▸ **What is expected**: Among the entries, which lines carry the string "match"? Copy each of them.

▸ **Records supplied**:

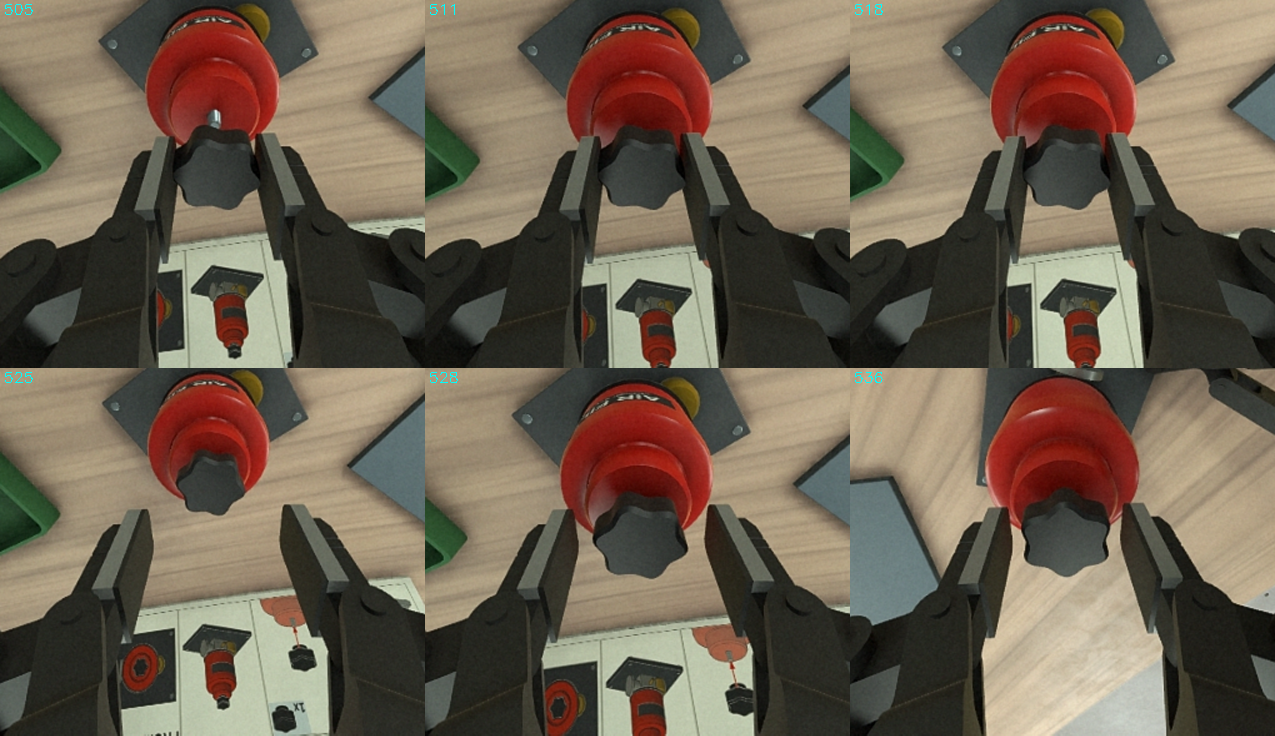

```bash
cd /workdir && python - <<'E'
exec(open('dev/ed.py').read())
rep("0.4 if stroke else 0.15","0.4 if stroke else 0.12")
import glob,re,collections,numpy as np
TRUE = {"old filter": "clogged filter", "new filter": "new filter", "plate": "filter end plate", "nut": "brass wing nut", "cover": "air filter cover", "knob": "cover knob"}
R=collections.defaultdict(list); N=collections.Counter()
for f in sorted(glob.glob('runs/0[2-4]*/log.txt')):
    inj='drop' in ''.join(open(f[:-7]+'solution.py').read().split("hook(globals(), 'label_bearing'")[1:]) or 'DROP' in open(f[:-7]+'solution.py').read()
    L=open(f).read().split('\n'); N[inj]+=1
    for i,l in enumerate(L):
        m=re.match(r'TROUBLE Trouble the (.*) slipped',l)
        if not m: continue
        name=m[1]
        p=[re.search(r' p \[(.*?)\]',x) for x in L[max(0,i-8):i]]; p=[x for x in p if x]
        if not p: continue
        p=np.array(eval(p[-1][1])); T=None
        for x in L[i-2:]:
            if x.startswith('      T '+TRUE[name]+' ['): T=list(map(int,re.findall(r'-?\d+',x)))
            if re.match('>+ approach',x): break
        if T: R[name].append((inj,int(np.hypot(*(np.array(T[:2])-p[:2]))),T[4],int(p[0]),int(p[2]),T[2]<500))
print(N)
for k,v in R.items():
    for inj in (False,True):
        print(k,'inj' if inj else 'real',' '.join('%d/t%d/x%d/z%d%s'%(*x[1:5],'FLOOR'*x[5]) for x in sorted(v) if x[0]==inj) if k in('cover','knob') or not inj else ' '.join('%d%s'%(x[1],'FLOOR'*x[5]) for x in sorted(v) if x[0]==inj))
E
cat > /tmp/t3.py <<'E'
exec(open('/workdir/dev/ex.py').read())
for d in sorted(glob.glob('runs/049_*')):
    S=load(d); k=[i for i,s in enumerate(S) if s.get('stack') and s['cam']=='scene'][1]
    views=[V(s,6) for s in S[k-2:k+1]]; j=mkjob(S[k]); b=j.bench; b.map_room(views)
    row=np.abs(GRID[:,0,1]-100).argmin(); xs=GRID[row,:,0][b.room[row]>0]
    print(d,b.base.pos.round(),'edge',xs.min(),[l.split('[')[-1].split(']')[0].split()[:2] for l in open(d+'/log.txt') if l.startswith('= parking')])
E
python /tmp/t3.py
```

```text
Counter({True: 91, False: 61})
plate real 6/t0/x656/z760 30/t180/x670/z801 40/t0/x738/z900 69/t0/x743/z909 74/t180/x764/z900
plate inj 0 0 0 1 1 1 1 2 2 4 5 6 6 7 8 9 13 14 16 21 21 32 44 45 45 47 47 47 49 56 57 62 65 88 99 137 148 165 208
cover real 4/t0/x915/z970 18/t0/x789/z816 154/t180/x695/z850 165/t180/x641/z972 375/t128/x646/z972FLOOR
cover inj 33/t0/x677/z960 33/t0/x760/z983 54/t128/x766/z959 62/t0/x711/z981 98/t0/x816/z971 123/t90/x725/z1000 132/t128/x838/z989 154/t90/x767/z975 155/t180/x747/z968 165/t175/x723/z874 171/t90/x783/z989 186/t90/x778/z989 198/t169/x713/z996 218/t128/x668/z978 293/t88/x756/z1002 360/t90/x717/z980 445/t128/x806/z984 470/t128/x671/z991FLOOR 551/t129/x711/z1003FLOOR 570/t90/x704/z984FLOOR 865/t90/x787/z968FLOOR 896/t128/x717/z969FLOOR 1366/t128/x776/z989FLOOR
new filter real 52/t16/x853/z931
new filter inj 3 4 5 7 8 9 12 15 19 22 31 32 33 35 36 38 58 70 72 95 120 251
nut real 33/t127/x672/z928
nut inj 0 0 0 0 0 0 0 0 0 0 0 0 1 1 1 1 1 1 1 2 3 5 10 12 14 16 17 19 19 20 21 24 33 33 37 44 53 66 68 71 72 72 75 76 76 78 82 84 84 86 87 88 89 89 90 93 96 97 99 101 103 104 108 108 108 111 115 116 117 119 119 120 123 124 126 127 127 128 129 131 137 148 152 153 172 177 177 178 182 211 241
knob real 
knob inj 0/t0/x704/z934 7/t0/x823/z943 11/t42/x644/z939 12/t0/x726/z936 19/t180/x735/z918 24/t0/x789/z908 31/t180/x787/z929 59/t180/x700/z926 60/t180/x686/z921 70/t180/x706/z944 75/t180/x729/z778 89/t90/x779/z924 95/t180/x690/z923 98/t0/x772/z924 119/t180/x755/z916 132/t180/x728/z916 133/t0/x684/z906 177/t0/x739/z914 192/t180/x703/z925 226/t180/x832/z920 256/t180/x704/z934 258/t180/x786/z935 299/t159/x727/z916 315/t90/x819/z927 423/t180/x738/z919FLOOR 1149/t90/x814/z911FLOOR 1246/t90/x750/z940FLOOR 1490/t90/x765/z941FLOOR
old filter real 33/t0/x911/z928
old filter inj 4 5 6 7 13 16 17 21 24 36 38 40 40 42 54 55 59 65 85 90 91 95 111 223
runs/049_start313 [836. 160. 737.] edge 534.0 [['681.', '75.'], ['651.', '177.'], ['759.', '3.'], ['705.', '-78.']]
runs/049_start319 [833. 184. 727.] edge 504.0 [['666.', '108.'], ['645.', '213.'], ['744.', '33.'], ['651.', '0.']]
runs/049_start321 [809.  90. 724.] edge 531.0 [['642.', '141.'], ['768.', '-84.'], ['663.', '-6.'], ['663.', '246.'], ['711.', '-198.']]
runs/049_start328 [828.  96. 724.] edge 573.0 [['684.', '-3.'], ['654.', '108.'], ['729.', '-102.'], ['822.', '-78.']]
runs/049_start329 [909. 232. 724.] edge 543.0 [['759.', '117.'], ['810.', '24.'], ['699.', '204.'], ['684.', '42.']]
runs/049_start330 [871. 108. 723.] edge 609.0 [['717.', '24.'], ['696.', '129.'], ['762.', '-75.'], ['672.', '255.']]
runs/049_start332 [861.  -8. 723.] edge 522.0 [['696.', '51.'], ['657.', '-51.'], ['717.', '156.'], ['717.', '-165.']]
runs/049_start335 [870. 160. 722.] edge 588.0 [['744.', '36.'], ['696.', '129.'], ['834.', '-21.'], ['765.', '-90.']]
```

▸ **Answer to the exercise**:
        m=re.match(r'TROUBLE Trouble the (.*) slipped',l)
            if re.match('>+ approach',x): break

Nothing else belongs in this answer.